Title: Reverse Ancestry
Pairing/Characters: Ichabod, Abbie
Rating: PG13
Spoilers: 1x01-1x08
Summary: Ichabod gets exposed to modern life via computer classes at the local library yet finds himself still drawn to the past
Notes/Warnings: Read the disclaimer on my LJ

Other comments are housed at Yuletide/AO3.


Abbie swung her car up in front of the Sleepy Hollow library, pulling up as close as she could to the front door in the pelting rain.

As she watched Ichabod went from dry ensconced under the eaves of the single story building to almost sodden in the passenger seat beside her.

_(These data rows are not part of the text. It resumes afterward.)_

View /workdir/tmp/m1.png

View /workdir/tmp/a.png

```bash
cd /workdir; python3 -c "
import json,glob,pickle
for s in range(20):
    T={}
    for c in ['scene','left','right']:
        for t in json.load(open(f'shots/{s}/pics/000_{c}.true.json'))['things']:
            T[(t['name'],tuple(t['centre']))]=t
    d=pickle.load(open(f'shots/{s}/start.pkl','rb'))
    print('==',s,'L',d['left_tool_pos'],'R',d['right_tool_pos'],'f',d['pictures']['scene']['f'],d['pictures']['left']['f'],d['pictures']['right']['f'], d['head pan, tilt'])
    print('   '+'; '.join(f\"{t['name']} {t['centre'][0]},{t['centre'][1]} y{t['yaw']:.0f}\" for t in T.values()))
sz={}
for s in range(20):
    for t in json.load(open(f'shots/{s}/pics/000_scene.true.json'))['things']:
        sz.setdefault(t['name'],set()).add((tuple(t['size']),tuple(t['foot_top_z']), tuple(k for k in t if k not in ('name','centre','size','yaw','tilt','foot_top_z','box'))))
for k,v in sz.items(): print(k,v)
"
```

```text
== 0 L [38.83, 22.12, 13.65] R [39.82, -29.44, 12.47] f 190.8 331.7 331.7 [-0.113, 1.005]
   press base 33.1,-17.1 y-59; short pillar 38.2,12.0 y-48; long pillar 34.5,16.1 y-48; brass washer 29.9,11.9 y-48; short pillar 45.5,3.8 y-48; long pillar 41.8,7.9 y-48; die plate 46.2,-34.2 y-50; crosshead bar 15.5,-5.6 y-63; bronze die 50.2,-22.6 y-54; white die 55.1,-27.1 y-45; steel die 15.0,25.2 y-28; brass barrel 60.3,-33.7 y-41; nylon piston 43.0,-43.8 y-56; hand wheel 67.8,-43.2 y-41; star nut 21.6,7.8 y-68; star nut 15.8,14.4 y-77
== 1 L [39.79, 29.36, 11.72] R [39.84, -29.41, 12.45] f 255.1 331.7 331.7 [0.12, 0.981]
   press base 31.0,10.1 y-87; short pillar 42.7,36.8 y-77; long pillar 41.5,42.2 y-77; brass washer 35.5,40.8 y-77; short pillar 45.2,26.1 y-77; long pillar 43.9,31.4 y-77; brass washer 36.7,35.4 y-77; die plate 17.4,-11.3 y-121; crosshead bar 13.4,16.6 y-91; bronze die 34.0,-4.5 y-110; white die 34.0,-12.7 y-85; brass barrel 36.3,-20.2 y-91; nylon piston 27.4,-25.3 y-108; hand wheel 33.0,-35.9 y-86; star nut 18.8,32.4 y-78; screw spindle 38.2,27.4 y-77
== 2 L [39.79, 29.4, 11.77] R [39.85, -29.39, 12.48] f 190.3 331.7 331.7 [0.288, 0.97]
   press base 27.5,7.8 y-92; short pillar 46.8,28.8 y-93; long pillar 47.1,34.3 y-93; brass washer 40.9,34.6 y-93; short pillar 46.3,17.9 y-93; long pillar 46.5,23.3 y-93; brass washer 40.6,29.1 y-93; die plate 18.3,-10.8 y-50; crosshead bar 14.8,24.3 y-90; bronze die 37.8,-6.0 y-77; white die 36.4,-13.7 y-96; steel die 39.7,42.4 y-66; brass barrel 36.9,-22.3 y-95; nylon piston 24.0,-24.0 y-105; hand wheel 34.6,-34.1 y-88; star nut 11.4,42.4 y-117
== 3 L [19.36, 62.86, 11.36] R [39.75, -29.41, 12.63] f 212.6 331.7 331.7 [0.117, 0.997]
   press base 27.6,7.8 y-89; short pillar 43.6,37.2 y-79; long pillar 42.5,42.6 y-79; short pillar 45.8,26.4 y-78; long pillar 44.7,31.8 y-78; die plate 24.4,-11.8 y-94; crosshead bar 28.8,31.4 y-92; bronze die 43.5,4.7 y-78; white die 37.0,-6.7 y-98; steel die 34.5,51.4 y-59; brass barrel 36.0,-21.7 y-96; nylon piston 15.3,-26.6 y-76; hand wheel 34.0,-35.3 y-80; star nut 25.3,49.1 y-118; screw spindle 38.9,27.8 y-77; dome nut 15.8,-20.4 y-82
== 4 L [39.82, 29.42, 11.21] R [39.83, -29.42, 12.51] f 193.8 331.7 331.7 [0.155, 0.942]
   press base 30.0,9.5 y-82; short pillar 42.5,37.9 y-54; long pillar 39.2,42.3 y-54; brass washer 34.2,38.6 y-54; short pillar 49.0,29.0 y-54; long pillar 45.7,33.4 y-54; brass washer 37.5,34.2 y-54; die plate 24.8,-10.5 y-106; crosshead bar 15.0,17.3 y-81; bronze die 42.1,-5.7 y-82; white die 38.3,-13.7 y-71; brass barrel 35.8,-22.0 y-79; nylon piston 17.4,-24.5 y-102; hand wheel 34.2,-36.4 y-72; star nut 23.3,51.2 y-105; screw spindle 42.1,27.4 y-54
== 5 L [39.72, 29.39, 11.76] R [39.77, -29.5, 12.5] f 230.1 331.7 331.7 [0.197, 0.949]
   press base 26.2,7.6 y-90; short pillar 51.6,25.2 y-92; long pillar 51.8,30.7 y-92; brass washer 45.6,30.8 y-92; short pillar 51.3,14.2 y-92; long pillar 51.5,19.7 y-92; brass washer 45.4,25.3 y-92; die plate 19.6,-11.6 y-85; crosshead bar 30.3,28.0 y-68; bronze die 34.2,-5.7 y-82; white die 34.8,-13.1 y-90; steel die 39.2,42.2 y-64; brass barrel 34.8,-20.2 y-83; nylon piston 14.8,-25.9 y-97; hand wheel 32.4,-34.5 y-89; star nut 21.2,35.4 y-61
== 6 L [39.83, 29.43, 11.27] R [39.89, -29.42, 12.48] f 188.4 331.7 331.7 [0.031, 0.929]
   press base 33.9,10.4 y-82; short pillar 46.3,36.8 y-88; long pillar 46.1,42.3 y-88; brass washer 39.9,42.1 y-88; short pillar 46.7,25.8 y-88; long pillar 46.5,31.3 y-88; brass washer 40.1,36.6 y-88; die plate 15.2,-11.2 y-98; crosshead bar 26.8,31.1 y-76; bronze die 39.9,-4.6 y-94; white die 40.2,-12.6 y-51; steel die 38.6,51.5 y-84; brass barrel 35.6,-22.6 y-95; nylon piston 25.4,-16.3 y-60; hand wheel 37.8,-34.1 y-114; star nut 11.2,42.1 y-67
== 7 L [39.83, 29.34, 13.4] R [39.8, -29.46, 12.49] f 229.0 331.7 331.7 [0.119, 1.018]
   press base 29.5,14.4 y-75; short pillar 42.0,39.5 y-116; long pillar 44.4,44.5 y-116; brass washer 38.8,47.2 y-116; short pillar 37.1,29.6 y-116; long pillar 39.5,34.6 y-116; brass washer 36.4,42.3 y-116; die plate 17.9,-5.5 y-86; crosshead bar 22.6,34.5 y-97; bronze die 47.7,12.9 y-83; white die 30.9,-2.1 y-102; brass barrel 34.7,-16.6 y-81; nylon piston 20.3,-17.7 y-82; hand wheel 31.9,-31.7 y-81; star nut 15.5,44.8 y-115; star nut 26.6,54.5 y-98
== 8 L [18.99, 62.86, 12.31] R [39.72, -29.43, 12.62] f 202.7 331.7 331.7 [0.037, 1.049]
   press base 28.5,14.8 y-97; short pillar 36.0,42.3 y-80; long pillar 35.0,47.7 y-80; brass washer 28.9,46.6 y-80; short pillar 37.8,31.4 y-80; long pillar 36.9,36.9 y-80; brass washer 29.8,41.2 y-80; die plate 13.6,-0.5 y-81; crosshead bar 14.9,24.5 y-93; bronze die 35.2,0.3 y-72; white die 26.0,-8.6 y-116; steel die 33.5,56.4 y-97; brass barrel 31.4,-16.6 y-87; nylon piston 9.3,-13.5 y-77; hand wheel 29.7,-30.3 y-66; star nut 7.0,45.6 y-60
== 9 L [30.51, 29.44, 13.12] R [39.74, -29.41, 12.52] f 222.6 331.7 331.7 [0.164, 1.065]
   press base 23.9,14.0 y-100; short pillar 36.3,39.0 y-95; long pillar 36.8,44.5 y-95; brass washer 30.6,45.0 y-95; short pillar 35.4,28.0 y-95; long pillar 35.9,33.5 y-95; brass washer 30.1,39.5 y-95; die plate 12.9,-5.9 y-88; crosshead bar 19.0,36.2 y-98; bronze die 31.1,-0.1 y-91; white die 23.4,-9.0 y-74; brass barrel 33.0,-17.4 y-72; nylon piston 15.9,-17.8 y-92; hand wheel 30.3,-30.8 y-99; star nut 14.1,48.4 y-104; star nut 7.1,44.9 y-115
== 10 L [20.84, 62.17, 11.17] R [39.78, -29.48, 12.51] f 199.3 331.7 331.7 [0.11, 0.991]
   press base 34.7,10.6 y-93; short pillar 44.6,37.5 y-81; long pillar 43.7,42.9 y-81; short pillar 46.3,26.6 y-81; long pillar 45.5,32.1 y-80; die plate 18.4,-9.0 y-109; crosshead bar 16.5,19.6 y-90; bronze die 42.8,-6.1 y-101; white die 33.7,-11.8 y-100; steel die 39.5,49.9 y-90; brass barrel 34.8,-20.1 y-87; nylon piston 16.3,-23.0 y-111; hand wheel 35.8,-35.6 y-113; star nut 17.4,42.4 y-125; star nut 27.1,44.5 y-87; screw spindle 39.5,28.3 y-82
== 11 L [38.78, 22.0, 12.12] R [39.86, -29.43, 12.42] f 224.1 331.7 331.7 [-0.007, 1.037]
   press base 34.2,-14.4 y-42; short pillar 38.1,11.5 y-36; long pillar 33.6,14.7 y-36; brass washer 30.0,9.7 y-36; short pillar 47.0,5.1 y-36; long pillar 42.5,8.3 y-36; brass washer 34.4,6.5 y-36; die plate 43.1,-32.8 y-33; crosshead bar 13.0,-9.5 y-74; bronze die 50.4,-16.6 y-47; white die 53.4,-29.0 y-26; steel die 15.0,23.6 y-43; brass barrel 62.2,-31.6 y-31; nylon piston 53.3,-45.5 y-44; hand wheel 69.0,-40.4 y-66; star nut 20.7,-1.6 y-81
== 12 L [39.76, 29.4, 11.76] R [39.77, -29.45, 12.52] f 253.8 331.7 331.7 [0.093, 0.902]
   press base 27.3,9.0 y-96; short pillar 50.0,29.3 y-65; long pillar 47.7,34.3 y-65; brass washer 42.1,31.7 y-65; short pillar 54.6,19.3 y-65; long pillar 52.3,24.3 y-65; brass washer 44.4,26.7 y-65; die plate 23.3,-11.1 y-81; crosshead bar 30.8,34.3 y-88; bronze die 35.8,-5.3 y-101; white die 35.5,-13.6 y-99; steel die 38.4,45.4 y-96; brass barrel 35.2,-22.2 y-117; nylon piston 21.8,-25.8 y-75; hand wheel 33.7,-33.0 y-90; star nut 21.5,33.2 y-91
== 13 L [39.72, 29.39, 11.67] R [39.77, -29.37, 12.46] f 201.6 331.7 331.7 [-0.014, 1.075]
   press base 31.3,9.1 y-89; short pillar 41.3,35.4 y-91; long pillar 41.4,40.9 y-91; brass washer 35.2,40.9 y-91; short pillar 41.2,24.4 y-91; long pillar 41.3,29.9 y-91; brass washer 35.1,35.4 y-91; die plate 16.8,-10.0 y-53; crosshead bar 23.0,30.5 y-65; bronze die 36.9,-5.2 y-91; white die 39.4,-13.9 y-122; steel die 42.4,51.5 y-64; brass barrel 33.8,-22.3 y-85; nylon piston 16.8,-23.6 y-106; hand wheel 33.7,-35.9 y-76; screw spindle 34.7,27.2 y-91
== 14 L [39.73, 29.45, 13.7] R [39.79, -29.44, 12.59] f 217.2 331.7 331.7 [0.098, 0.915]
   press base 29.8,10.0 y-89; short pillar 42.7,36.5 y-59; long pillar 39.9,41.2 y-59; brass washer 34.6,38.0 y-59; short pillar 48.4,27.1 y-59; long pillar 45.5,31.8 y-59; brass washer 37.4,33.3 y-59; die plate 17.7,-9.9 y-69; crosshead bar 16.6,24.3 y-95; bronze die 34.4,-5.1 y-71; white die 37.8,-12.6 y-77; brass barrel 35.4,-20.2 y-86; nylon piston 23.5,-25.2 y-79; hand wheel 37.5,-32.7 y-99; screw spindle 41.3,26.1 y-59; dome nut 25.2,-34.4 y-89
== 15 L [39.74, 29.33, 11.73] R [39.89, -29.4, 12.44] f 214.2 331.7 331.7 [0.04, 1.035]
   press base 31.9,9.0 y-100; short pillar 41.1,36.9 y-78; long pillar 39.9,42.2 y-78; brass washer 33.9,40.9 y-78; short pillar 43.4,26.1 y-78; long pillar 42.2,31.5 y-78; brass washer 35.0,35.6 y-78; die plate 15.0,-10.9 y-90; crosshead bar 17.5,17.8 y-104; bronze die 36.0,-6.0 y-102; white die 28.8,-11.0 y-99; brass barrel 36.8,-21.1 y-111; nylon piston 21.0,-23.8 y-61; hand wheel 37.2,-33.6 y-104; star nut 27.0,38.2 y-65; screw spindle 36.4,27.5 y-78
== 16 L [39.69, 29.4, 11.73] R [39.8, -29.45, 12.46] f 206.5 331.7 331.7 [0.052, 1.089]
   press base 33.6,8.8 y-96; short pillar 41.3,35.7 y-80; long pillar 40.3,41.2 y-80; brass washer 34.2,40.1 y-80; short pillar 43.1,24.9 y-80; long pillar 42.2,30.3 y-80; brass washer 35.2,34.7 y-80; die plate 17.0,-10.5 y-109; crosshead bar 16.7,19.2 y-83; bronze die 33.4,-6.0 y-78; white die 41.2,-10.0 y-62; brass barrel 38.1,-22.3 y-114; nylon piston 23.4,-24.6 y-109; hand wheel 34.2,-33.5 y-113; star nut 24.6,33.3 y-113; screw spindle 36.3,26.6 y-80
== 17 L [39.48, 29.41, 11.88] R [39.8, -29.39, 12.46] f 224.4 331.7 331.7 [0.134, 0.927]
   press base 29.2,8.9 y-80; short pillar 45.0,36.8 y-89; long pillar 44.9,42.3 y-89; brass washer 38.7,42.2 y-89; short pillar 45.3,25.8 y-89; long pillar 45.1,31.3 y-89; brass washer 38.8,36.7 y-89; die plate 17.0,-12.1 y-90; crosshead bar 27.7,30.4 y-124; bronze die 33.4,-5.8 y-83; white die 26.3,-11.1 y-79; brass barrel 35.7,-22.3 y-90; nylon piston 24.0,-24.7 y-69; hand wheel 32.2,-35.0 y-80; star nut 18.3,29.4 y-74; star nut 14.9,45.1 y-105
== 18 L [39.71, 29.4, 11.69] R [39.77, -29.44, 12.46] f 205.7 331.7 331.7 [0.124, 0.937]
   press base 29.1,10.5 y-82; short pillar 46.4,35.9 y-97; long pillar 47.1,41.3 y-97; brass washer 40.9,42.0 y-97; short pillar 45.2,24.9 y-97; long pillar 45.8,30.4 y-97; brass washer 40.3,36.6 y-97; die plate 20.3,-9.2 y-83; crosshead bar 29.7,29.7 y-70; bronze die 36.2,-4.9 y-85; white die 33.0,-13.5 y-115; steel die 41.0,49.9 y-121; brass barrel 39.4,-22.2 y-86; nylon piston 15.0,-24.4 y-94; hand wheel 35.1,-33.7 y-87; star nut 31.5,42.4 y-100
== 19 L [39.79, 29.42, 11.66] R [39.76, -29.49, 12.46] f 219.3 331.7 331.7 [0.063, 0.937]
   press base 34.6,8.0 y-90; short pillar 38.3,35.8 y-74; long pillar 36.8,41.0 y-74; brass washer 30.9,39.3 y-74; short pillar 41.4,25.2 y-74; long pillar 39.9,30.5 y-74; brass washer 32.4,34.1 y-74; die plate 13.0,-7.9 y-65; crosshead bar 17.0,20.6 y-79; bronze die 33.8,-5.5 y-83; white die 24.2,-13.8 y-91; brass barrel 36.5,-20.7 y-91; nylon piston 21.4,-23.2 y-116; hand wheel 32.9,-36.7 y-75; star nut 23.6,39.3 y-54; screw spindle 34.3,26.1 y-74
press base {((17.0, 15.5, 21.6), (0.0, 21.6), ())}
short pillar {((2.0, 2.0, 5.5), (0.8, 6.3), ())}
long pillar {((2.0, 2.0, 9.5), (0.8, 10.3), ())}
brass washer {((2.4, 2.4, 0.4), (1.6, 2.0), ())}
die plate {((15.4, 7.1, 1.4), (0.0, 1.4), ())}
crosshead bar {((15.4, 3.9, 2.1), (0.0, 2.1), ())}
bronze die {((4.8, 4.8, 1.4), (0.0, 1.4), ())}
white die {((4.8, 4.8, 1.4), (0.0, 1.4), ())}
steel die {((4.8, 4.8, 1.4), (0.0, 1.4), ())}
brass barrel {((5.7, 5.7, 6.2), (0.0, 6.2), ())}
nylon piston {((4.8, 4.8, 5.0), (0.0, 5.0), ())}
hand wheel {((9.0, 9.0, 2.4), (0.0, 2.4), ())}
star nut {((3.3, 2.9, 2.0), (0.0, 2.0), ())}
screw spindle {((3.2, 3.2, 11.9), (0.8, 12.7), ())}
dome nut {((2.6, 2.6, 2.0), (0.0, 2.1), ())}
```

"Sorry," Abbie said, offering him a small hand towel. "But when it rains here? It's like God dumping a bucket on us all at once."

Ichabod dried his face and hands and did his best to reduce his wet hair to merely damp.

"Thank you for the use of your towel although next time I should avail myself of your largess it should be to borrow an umbrella – and in advance at that!"

"That's something I should buy for you," Abbie said, pulling back onto the city streets. "You'll want one living here. You know, you're the opposite of 'what to get the man who has everything' since you don't really have anything at all."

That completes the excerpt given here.